O presidente dos EUA, Donald Trump, boicotou a cimeira de 22 a 23 de novembro devido a alegações completamente fabricadas de que o governo do país anfitrião, de maioria negra, estava a perseguir as minorias brancas.
Tensões sobre a Ucrânia, crise climática
O Presidente Trump também rejeitou as políticas da África do Sul para ajudar os países em desenvolvimento na transição para energias limpas, reduzir os custos incapacitantes da dívida e adaptar-se aos desastres climáticos causados pelas alterações climáticas.

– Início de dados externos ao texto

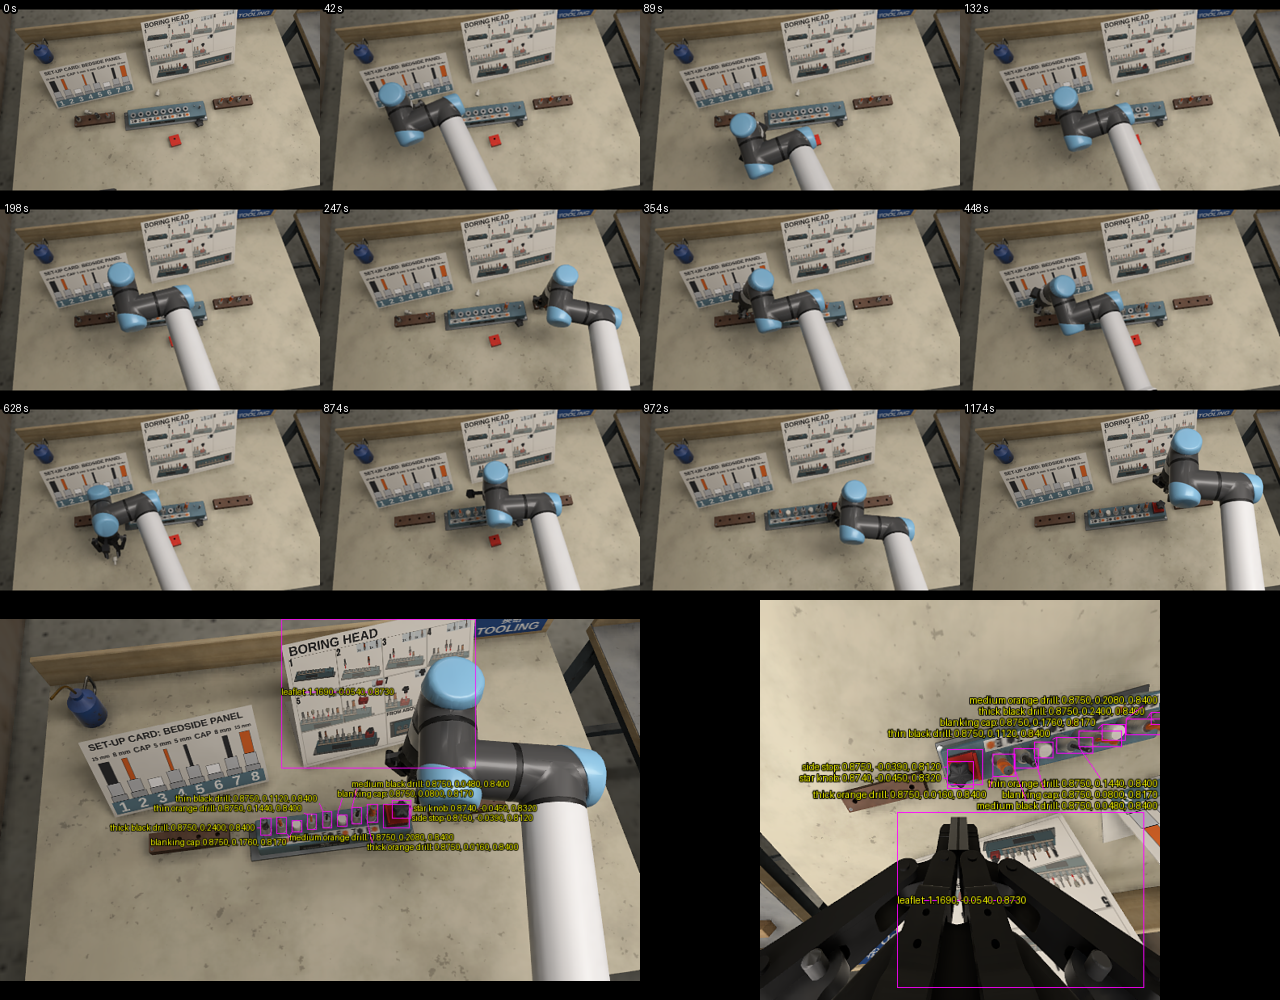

No entanto, Ramaphosa garantiu o acordo dos líderes presentes que não se opuseram a fazer uma declaração sem ele, com exceção da Argentina. Foi a primeira cimeira do G20 em África e a declaração conjunta utilizou o tipo de linguagem que há muito não agrada a Washington.
O documento destacou a gravidade das alterações climáticas e a necessidade de adaptação, elogiou metas ambiciosas em matéria de energias renováveis e condenou os elevados custos do serviço da dívida incorridos pelos países pobres.
A cimeira ocorre depois de as tensões sobre a guerra da Rússia na Ucrânia terem causado uma ruptura na aliança atlântica, e as negociações sobre o clima na COP30 no Brasil não terem produzido resultados, com os países produtores de petróleo e grandes consumidores a bloquearem a menção aos combustíveis fósseis indutores de crise nas suas declarações finais.
O presidente brasileiro, Luiz Inácio Lula da Silva, disse no domingo que tanto as cúpulas do G20 quanto a COP30 mostraram que o multilateralismo está muito vivo.
O chanceler alemão, Friedrich Merz, disse que a menção aos Estados Unidos na cimeira do G20 foi uma coincidência e que os Estados Unidos têm um pequeno papel a desempenhar à medida que novas ligações são forjadas e o mundo é remodelado.
“A ausência do governo dos EUA não foi uma boa decisão, mas é algo que o governo dos EUA tem de decidir por si mesmo”, disse ele.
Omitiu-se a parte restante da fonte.